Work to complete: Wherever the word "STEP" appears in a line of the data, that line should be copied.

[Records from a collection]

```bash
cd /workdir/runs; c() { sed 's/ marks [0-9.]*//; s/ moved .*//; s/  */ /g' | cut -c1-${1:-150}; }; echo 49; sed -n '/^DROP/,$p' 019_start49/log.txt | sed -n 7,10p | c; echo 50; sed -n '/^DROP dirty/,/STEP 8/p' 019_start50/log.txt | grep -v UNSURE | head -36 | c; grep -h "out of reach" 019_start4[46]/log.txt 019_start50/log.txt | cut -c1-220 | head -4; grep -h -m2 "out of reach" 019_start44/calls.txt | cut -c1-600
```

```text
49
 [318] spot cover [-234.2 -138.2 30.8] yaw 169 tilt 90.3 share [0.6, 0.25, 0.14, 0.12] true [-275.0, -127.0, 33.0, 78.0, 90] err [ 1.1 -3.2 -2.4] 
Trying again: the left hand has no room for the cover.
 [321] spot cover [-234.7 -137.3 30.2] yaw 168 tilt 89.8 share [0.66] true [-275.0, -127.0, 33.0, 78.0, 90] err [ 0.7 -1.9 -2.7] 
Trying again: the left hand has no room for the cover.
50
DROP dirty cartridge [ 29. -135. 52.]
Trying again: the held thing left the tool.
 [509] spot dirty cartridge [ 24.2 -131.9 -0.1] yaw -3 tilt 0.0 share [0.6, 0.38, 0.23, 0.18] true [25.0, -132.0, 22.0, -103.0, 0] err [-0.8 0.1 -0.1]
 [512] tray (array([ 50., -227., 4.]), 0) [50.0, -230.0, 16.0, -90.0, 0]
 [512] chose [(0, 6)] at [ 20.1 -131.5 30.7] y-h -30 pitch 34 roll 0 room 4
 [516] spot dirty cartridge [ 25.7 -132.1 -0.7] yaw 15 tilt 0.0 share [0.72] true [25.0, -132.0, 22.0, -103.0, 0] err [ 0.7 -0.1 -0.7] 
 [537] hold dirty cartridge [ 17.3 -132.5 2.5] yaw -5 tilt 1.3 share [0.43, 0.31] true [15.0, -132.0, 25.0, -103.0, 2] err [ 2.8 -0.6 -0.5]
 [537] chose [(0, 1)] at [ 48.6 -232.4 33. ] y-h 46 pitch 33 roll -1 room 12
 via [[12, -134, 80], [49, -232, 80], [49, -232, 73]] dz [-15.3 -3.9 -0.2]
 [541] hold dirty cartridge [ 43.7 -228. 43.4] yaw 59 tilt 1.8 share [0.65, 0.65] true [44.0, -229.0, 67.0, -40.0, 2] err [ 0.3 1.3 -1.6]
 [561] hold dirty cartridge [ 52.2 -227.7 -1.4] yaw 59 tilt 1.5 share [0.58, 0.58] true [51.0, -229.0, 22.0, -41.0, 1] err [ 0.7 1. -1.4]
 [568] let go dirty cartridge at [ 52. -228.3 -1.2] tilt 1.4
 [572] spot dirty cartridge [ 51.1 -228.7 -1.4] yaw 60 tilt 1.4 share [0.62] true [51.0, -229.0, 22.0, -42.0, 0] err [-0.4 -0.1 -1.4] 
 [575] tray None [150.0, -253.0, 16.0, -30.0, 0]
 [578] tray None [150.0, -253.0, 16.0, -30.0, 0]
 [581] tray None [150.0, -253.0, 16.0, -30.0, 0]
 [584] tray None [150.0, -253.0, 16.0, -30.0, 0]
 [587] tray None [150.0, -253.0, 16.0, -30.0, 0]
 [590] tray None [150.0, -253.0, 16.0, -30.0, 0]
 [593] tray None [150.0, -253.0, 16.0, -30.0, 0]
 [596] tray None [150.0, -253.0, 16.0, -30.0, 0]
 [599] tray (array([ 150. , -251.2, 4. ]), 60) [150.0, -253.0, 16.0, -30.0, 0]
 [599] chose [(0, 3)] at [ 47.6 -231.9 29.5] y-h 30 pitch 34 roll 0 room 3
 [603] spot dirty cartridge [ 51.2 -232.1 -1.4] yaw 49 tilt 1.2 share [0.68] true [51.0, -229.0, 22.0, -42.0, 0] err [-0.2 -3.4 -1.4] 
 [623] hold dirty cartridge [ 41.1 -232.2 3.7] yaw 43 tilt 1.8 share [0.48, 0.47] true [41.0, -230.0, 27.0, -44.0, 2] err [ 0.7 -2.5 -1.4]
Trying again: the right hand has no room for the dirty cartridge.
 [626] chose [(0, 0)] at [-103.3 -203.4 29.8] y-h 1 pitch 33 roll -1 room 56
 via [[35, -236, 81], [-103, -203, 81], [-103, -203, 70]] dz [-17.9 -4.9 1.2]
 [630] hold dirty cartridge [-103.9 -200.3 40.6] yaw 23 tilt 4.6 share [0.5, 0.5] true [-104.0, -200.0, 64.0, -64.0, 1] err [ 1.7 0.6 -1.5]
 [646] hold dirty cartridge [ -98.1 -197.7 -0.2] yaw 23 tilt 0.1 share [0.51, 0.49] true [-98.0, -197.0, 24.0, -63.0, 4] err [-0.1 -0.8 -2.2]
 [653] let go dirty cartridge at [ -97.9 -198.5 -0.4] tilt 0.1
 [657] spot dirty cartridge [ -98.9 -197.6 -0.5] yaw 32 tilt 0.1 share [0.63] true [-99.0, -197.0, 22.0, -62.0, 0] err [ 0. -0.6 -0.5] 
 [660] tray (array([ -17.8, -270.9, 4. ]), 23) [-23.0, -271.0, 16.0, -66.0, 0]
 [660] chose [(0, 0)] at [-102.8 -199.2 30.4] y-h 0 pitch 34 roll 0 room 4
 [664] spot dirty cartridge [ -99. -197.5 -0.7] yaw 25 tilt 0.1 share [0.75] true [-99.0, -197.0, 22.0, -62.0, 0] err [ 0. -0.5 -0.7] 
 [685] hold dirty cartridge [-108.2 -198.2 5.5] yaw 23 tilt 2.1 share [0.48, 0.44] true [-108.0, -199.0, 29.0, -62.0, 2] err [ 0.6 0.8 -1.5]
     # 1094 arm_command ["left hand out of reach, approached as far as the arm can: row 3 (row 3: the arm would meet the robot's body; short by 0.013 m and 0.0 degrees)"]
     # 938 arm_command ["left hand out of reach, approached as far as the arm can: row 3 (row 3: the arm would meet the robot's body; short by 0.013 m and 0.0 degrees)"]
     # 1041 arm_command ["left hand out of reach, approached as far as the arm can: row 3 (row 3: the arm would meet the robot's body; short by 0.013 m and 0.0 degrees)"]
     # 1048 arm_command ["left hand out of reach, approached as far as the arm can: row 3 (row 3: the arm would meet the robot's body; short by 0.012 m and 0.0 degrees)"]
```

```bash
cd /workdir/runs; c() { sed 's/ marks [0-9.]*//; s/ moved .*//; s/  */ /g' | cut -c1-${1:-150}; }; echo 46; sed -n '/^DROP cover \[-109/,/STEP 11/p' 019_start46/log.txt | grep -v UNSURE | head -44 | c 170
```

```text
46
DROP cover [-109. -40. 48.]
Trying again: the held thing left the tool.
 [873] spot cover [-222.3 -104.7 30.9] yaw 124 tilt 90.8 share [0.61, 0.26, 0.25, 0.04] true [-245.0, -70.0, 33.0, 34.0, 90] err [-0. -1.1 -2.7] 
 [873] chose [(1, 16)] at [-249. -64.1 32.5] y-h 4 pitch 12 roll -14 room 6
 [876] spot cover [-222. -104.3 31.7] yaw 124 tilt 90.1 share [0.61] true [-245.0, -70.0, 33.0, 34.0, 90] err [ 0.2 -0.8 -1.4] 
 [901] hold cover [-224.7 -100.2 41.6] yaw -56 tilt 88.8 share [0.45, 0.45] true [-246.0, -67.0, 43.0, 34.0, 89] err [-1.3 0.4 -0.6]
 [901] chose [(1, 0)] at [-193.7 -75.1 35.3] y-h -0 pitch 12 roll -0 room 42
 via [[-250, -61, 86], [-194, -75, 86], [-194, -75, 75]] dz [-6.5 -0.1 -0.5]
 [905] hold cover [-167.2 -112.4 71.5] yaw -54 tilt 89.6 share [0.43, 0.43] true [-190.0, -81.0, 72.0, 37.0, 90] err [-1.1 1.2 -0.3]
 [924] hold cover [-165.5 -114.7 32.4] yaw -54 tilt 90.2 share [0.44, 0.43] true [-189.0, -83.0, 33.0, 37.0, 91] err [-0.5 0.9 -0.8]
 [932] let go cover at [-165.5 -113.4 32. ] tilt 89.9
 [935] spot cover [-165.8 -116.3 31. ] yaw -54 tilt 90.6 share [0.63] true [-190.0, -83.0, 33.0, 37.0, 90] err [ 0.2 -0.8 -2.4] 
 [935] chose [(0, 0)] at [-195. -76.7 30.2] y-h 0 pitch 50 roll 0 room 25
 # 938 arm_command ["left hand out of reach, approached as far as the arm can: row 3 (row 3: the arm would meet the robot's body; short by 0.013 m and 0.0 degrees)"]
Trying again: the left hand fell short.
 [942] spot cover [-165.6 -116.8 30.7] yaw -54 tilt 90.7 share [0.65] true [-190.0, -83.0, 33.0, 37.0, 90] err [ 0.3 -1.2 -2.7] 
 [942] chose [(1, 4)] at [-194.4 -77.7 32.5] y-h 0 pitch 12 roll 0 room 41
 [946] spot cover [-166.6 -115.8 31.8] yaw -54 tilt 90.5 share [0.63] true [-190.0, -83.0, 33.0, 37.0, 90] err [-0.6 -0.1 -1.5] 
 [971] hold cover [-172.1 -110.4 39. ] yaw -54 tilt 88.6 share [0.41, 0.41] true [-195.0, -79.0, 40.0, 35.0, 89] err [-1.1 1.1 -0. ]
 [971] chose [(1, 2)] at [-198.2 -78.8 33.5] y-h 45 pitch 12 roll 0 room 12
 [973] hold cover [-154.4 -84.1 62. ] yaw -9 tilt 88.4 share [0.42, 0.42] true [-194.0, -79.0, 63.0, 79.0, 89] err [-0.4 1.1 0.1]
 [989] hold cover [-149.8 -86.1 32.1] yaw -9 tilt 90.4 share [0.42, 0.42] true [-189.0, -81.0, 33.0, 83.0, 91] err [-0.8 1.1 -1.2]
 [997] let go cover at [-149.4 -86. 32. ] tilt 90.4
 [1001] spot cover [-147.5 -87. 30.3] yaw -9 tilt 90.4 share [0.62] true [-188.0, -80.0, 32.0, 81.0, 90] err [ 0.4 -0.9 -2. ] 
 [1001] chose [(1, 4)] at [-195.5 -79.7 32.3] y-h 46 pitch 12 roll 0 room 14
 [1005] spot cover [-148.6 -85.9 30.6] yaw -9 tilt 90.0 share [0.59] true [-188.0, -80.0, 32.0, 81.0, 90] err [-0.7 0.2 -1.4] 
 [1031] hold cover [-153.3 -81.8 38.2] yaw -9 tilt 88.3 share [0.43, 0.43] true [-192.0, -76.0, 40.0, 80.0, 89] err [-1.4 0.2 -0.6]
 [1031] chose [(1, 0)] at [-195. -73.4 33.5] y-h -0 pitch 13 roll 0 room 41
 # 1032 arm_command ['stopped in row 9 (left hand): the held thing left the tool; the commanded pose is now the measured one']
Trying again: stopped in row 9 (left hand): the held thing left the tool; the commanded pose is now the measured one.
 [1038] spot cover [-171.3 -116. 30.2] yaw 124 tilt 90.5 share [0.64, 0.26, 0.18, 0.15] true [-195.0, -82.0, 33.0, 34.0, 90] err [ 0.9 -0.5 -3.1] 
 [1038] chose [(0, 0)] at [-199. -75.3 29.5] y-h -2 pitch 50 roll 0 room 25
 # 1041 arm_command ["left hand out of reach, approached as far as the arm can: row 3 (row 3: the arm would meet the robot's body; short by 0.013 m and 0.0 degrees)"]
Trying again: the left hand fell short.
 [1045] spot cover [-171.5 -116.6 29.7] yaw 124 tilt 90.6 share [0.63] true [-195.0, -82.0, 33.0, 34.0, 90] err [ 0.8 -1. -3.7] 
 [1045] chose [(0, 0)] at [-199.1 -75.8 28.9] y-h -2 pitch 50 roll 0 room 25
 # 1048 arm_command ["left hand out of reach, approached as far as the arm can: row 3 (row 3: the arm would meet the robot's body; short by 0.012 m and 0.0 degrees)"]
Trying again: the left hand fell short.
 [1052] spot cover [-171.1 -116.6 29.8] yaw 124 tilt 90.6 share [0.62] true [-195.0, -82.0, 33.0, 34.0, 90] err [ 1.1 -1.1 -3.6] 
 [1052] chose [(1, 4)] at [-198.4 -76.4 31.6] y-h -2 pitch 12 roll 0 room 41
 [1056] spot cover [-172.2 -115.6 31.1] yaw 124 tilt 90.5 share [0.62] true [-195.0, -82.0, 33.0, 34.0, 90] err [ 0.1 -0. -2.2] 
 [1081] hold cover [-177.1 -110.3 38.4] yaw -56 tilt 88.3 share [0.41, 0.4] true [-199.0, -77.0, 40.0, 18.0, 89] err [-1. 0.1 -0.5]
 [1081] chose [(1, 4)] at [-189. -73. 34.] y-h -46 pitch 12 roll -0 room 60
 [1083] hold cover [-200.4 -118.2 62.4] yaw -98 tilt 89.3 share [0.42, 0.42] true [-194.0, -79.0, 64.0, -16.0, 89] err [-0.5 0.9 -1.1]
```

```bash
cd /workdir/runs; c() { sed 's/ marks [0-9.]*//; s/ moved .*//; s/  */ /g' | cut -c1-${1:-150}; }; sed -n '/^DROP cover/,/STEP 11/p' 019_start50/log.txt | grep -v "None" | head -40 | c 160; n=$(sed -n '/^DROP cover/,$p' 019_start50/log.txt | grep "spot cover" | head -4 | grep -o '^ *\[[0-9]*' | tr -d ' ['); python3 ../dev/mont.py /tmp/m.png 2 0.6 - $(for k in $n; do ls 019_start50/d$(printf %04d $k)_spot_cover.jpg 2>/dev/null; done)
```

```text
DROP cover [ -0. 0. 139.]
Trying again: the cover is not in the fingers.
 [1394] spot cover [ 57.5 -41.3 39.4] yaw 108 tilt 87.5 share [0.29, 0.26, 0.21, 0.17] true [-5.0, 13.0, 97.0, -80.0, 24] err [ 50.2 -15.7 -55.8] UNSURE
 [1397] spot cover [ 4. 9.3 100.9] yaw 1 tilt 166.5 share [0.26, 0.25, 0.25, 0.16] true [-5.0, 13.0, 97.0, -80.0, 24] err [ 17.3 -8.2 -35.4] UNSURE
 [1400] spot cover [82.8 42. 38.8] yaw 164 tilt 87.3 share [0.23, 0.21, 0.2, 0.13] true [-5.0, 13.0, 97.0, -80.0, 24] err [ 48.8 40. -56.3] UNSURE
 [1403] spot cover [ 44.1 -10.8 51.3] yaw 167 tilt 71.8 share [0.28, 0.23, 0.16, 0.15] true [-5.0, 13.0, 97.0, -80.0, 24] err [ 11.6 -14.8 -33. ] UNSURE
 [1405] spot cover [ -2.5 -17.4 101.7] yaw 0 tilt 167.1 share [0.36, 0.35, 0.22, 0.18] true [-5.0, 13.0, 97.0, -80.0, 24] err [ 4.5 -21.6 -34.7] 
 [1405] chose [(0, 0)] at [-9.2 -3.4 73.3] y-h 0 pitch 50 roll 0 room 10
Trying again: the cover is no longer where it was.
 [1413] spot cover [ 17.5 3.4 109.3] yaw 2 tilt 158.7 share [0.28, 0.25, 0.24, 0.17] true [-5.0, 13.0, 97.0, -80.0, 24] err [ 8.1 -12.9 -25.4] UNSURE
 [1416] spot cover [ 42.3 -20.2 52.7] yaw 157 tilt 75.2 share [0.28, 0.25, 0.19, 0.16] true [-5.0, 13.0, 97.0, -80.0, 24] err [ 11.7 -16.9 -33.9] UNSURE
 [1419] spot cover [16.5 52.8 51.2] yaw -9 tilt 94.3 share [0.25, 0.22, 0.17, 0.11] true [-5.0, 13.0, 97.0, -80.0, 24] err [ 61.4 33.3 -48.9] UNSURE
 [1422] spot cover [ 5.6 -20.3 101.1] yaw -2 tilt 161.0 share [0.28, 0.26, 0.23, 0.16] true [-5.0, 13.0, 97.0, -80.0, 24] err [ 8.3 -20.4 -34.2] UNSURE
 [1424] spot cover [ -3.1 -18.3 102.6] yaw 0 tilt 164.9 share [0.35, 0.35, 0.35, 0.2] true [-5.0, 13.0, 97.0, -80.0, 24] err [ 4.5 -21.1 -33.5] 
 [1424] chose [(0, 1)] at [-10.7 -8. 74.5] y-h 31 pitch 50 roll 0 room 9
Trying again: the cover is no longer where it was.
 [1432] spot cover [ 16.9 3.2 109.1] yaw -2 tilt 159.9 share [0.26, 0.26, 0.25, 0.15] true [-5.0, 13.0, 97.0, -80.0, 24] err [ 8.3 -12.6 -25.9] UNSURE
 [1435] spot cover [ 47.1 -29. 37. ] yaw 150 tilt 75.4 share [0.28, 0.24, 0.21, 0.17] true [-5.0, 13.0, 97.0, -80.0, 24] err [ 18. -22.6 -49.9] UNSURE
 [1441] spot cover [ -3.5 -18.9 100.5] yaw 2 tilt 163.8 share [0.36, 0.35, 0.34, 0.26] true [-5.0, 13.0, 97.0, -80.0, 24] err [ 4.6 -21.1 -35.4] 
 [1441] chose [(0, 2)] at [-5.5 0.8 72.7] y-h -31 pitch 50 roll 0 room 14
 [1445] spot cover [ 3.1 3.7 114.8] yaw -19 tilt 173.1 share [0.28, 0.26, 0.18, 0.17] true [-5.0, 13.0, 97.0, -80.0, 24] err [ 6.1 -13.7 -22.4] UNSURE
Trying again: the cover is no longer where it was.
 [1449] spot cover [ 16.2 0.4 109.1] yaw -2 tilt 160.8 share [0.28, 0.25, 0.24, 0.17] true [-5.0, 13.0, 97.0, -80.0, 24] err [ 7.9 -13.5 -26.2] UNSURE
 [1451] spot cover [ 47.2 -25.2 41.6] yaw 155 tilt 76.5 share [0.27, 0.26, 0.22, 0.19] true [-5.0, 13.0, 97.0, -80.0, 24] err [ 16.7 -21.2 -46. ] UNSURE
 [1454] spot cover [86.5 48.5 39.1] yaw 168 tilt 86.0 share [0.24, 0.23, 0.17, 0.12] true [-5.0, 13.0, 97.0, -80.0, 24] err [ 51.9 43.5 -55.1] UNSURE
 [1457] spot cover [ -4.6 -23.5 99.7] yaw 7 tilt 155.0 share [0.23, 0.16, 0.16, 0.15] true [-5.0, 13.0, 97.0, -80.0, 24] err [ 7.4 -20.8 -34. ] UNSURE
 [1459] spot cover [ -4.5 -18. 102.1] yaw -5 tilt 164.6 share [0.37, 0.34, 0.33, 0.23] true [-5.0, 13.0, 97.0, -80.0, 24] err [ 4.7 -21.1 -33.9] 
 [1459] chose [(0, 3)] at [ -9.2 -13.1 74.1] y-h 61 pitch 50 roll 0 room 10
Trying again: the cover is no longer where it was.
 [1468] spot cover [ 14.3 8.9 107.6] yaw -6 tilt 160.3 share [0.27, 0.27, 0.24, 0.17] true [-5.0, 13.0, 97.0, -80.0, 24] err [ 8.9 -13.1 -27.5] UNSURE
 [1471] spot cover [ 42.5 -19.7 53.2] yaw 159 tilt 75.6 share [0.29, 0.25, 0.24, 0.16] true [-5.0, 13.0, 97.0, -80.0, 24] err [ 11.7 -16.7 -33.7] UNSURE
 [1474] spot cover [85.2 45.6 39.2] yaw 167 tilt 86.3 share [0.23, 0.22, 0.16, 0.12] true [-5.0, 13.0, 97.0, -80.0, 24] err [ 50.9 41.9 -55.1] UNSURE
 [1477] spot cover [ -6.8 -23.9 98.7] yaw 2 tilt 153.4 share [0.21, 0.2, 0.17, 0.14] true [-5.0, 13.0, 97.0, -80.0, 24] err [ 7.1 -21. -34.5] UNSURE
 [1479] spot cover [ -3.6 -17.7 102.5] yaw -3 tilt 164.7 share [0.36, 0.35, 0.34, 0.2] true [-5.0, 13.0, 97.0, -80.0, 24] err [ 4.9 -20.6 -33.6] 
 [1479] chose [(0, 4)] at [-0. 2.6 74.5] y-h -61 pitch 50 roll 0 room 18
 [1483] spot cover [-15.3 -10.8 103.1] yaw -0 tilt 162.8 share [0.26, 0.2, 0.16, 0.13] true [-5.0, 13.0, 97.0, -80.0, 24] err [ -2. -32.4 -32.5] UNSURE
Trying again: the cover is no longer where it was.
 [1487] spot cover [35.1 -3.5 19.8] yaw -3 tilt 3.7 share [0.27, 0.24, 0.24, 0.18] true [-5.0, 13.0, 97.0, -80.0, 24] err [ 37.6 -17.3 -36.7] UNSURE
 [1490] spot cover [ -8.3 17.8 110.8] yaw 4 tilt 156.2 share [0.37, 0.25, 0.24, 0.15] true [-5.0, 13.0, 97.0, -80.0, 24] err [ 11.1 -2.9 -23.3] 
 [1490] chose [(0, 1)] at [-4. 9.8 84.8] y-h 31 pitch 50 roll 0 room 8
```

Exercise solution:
cd /workdir/runs; c() { sed 's/ marks [0-9.]*//; s/ moved .*//; s/  */ /g' | cut -c1-${1:-150}; }; echo 49; sed -n '/^DROP/,$p' 019_start49/log.txt | sed -n 7,10p | c; echo 50; sed -n '/^DROP dirty/,/STEP 8/p' 019_start50/log.txt | grep -v UNSURE | head -36 | c; grep -h "out of reach" 019_start4[46]/log.txt 019_start50/log.txt | cut -c1-220 | head -4; grep -h -m2 "out of reach" 019_start44/calls.txt | cut -c1-600
cd /workdir/runs; c() { sed 's/ marks [0-9.]*//; s/ moved .*//; s/  */ /g' | cut -c1-${1:-150}; }; echo 46; sed -n '/^DROP cover \[-109/,/STEP 11/p' 019_start46/log.txt | grep -v UNSURE | head -44 | c 170
cd /workdir/runs; c() { sed 's/ marks [0-9.]*//; s/ moved .*//; s/  */ /g' | cut -c1-${1:-150}; }; sed -n '/^DROP cover/,/STEP 11/p' 019_start50/log.txt | grep -v "None" | head -40 | c 160; n=$(sed -n '/^DROP cover/,$p' 019_start50/log.txt | grep "spot cover" | head -4 | grep -o '^ *\[[0-9]*' | tr -d ' ['); python3 ../dev/mont.py /tmp/m.png 2 0.6 - $(for k in $n; do ls 019_start50/d$(printf %04d $k)_spot_cover.jpg 2>/dev/null; done)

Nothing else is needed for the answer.